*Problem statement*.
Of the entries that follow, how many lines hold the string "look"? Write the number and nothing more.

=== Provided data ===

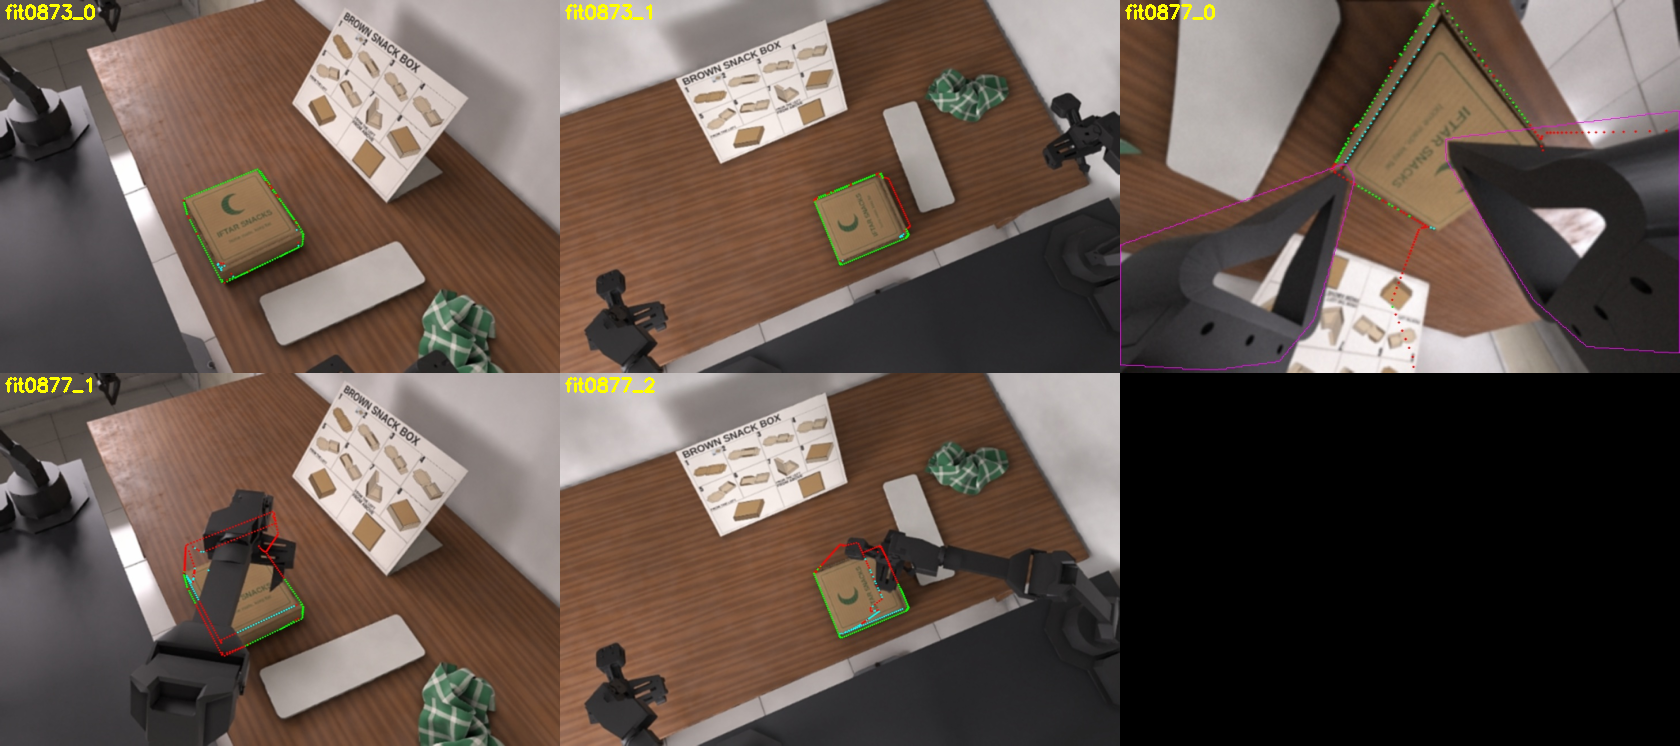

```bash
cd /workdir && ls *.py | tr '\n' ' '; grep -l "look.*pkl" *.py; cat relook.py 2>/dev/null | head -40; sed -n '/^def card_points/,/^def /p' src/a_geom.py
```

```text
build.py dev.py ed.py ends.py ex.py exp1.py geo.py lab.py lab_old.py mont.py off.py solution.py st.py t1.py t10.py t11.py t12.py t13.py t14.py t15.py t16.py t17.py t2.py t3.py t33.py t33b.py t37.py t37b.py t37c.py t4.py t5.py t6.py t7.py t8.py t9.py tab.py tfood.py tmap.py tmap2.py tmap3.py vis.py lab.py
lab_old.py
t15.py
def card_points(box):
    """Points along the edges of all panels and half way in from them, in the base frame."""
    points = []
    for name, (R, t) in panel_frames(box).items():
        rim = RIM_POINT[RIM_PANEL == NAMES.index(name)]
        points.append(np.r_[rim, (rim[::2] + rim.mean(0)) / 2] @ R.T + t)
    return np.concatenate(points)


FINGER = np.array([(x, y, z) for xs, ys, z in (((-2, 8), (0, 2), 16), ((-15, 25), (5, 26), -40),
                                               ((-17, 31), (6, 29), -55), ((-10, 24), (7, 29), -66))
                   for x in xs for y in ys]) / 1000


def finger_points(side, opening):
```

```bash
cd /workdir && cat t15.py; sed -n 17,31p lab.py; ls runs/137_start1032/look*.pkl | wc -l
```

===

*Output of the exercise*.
2